Conference Planning
Customer Experience | 9:45 am Saturday, May 19 2007 |
Many months ago we registered for this week’s PrintEx expo in Sydney.
From a customer point of view, the reason to pre-register is to avoid hassles at the expo — you get your badge in advance, and can avoid the queues and paperwork of having to register at the door. The conference organiser promises to mail you out your badge early, and in return they also save on the manpower needed at the door, and also know in advance there are people planning to come along!
We even got a phone call (one each), two weeks before the event to remind us that we’re registered, and to check we’re still coming.
So, by the time we leave Melbourne for Sydney (only 3 business days before the expo starts) — the badges have NOT arrived!
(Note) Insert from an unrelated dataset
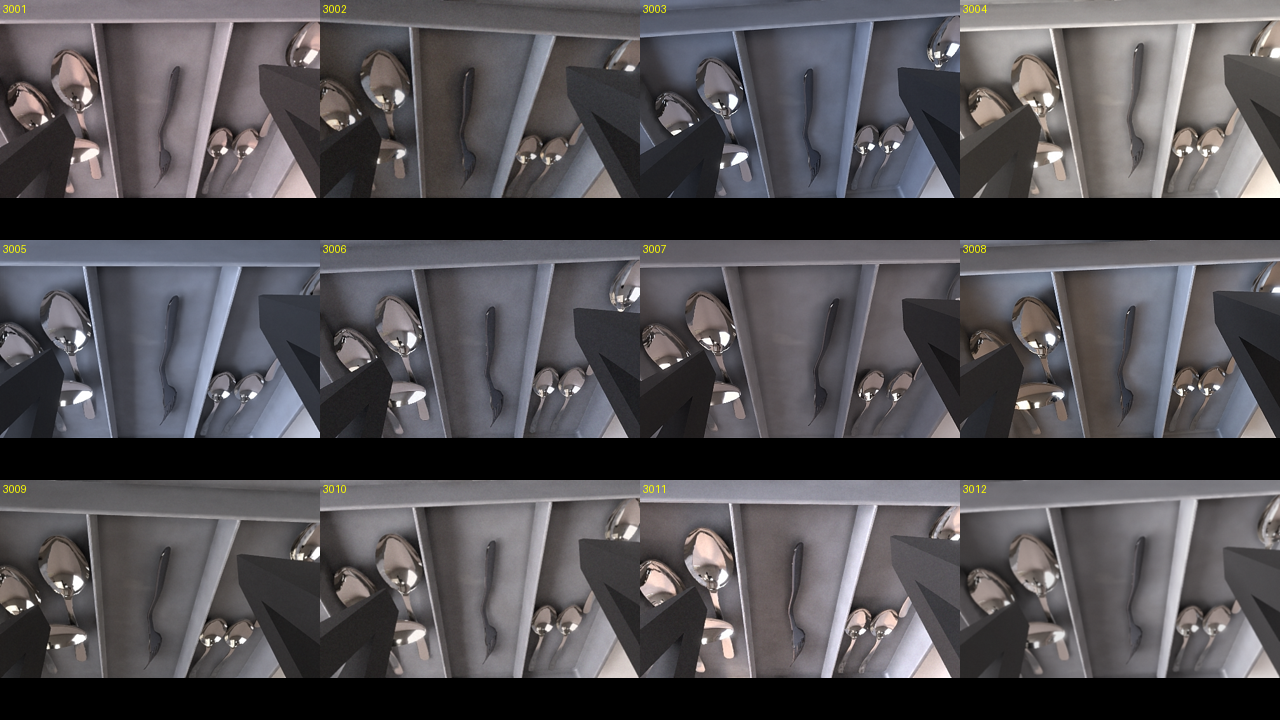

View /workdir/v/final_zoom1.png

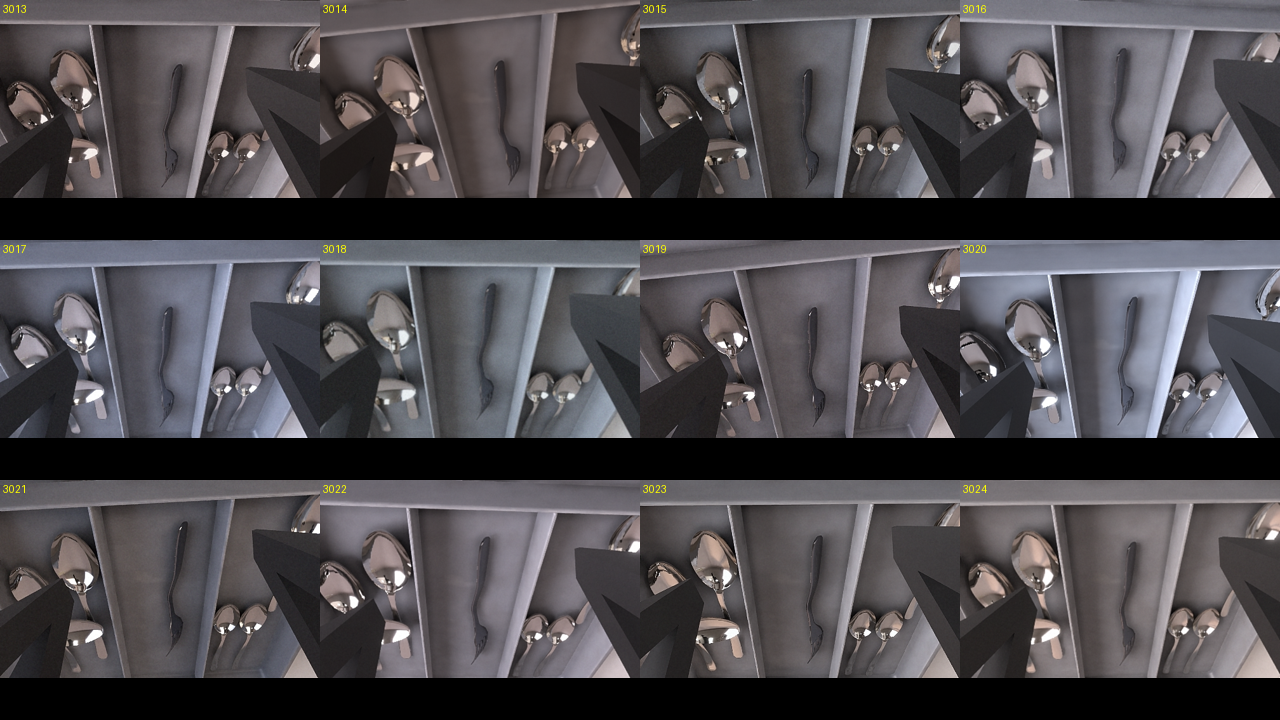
That means we’ll still have to queue up to get our badge at the event (although we do have a barcoded registration page to save re-filling out paperwork) — but the conference organiser has to pay extra in 4 ways:
- Extra staff costs are required to process visitors who didn’t get their name badges in advance
- That also means extra costs for registration equipment (badge machines, computer terminals, booth setups)
- The badges they send out in advance are also wasted — staff, badge, processing time and equipment, postage — as they hadn’t arrived in time before travelling
- And finally, the customer experience is not as good because of the frustration in not receiving a promised badge early, and having to take extra time once arriving at the venue
Perhaps there is a trade-off between sending badges out too early — and visitors losing/misplacing them — and sending them out too late — and visitors, especially from interstate and overseas (this expo receives plenty in that category), not receiving them in time before their travel commences.
Would it then be worth having two mailout periods, one for local pre-registered visitors and one for interstate/overseas pre-registered visitors?
Lesson: keep the customer’s point-of-view in mind! Think about the steps they take to get to your event, and how to fit in to suit the majority of them.